Deuxième guerre de Gaza, et un premier point

Tir d'un missile palestinien depuis la bande de Gaza

Difficile d'écrire alors que l'actualité s'emballe sans cesse, et que chaque moment peut rendre dépassées les conclusions synthétisées à l'heure précédente ... c'est pourtant l'exercice que je vais tenter, alors que l'on en est au soir du deuxième jour de cette guerre qui n'a pas encore de nom - sauf peut-être le nom de code de l'opération israélienne : "pilier de défense".

1. Toutes les lignes rouges ont été franchies, mais l'une après l'autre.

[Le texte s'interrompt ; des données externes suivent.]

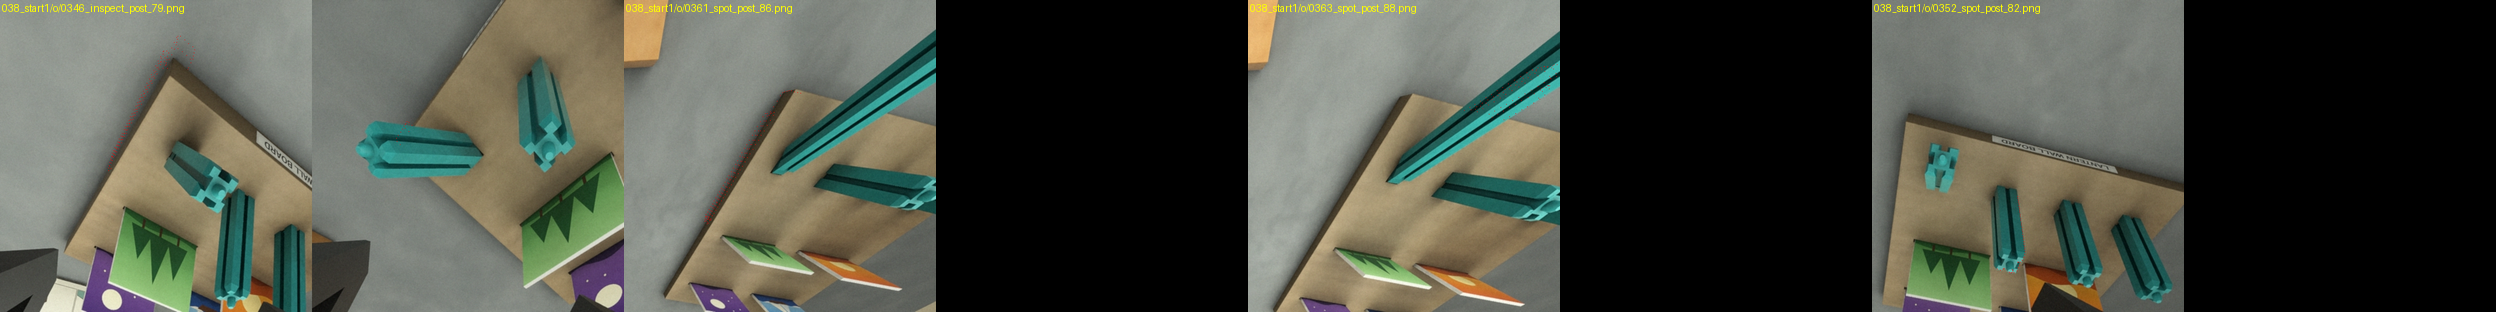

- depuis la première attaque contre une jeep patrouillant en bordure de la frontière, samedi dernier, et les dizaines de roquettes tirées quotidiennement sur les grandes villes du Sud : le Hamas et les organisations islamistes savaient pertinemment qu'Israël se trouverait face à une alternative difficile, soit accepter une nouvelle trêve fragile, avouant ainsi qu'il avait perdu sa force de dissuasion ; soit réagir, et se lancer dans un cycle de violence qui causerait des pertes civiles chez les deux peuples, offrant ainsi aux terroristes le lot de peur et de sang sur lequel ils assoient (toujours) leur prestige ;
- dès l'élimination d'Ali Jaabari, chef militaire du Hamas, qui devait (obligatoirement) provoquer une réaction forte de toutes les organisations islamistes de la bande de Gaza : 275 roquettes et missiles de tous types lancés en un jour et demi, c'est bien la preuve qu'il leur reste des "munitions" - en espérant que les plus redoutables auront été détruits en majorité dès les premières frappes aériennes, mais j'y reviendrai ;
- lorsque le Jihad islamique a lancé ses premiers missiles à longue portée sur Tel Aviv dans la soirée du 15 novembre : ils ont atterri heureusement sans faire ni victime ni dégâts ... mais la symbolique est lourde, car c'est la première fois que la principale métropole israélienne est touchée depuis la guerre du Golfe, en 1991 !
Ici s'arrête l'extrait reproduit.